The title of the play descends from Shakespeare's play Twelfth Night, which is also set in a country called "Illyria". Some allusions to Shakespeare's play can be found in the play, such as intertextual quotes from the original Shakespearan play, as well as some characters who share the same names as characters from Twelfth Night.

The play tells the story of the British journalist Maria Vargas, who is sent to the country of Illyria to interview the wife of the country's dictator. However, things don’t go according to the plan and Maria suddenly finds herself in the middle of a world of darkness, violence and torture in the war-torn country of Illyria.

The original 2002 production for the National Theatre Connections festival was directed by La Mór.

== Summary ==

A British journalist, Maria Vargas, comes to the once beautiful, but now war struck country of Illyria. Maria meets her translator Magda, who tells her about the country and how it used to be, while they travel in a car to her supposed destination. However, all of a sudden Magda is shot in the head by a sniper rifle and dies. After that, Maria is taken to her assumed goal by the drivers, but without a translator, she is now unable to understand the people around her. She encounters the cleaning women Marie-Therese, Theresa and Mary, who ignore her because they do not speak her language.

While cleaning the house, Marie-Therese tells the other two women horrible stories about cruel soldiers, who torture and rape helpless women or kill innocent children and animals during these times of war. Three soldiers named Violent, Obseno and Fabian come in and notice the foreign Maria; then they observe the house and have a conversation about signs of war on it.
Suddenly, a car with Madame, the mistress of the Generalissimo, the country’s dictator arrives. The cleaning women quickly go back to work to make everything ready, comparing themselves to ants that have to serve a “fat ant queen”. Lapin, a bureaucrat of the Generalissimo, arrives and checks and criticizes the place before Madame can be brought in. Marie-Therese, Theresa and Mary comment on how they hate Lapin and how they wish for a better life, but Lapin overhears this and tells them that they will never achieve this.
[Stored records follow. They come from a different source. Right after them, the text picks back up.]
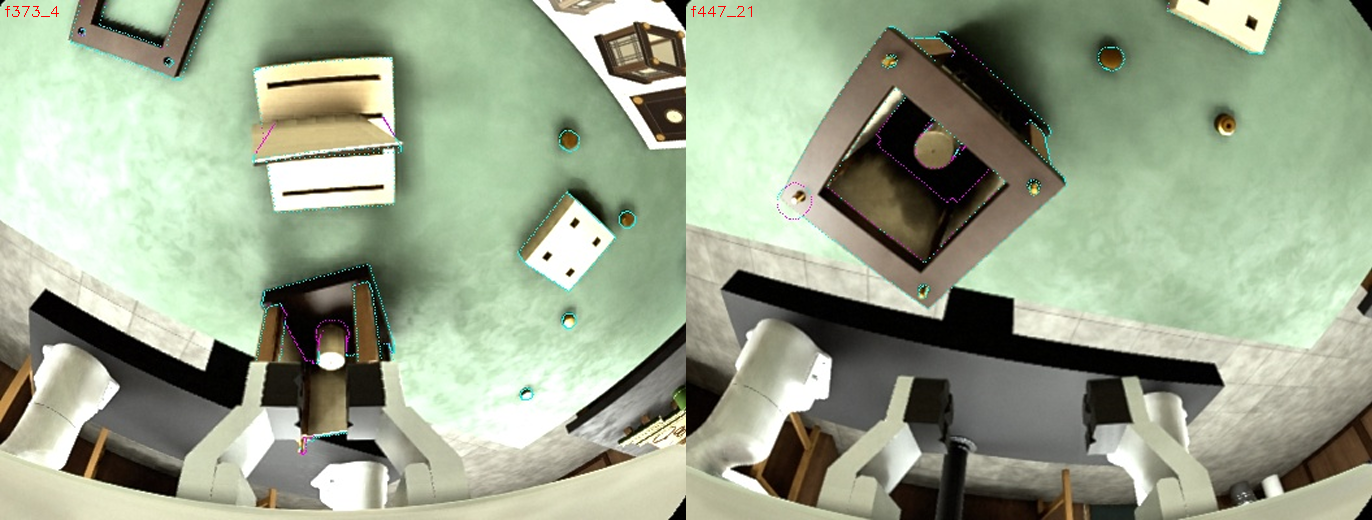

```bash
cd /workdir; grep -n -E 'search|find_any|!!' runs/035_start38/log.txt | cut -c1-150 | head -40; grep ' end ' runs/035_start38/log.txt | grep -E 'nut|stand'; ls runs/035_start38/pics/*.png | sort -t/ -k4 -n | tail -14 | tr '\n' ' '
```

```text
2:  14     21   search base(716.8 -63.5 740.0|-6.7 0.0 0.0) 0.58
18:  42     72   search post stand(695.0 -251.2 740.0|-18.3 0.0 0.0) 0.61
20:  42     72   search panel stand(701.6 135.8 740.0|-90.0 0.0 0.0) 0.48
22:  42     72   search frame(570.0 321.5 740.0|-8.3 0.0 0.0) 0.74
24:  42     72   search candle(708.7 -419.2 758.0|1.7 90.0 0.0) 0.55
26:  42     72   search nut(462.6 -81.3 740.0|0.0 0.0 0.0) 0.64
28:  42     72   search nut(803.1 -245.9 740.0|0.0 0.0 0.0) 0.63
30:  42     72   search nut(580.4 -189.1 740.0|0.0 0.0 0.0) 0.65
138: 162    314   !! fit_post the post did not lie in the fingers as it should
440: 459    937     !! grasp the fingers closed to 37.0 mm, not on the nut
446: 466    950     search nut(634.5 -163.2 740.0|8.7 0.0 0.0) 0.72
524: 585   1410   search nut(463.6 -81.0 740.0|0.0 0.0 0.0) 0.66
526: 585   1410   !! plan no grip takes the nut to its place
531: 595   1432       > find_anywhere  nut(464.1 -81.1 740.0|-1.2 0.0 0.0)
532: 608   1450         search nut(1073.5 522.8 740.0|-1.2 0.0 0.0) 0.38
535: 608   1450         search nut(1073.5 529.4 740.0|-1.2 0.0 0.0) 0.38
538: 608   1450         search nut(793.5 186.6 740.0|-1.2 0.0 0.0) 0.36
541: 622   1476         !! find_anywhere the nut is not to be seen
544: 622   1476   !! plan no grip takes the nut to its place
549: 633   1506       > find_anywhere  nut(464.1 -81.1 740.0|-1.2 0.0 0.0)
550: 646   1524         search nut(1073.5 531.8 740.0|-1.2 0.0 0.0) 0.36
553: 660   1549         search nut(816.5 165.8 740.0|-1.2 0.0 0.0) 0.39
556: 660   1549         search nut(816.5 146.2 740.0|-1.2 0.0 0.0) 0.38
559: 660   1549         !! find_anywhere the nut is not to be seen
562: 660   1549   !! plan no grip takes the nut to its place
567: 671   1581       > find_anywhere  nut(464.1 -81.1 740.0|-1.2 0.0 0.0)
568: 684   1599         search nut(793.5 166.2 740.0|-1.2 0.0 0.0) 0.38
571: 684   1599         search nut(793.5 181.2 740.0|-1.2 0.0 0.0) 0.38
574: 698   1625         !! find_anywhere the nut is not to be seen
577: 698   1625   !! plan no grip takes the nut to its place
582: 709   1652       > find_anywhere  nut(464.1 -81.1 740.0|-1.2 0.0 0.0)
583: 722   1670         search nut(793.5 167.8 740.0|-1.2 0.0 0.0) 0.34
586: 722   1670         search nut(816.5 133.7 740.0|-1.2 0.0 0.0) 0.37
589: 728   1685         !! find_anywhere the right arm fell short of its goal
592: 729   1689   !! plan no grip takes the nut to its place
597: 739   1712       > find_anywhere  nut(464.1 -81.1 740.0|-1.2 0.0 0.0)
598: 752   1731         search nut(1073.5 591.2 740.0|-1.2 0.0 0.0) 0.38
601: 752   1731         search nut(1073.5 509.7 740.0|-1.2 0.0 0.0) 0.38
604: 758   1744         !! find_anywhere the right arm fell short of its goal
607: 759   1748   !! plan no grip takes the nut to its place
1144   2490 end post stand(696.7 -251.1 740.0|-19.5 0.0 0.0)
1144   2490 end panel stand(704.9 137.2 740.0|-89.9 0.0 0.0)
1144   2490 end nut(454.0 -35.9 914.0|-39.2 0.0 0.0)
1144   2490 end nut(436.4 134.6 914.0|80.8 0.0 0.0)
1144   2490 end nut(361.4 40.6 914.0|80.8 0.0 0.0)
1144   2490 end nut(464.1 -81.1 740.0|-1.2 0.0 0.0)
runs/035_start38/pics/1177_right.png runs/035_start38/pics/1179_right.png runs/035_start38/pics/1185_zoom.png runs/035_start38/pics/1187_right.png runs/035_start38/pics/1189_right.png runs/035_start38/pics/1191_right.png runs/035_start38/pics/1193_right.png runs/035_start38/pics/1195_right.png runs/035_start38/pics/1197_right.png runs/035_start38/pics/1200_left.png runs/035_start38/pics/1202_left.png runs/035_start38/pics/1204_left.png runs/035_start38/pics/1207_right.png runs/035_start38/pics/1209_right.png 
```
Lapin notices Maria, who tells her that she came to do an interview with Madame. Maria asks for a new translator and tells them that Magda, the last one was killed by rifle fire. Two more soldiers, Feste and Andreas, enter.
Finally, accompanied by the secretary Conrad, Madame arrives, dressed in expensive clothing. She is described to look like a moth in a cocoon. Madame is immediately tended by the servant women.
Maria Vargas notices that this is not the person she has come to interview and that she has been brought to the wrong place – she came to interview the General’s wife, not his mistress!
Madame appears to be a vain person, who only seems to be interested in her looks and in her love for the Generalissimo – she does not seem to notice or care that the citizens of Illyria hate her. On her way to the house, her car has been attacked by angry Illyrians.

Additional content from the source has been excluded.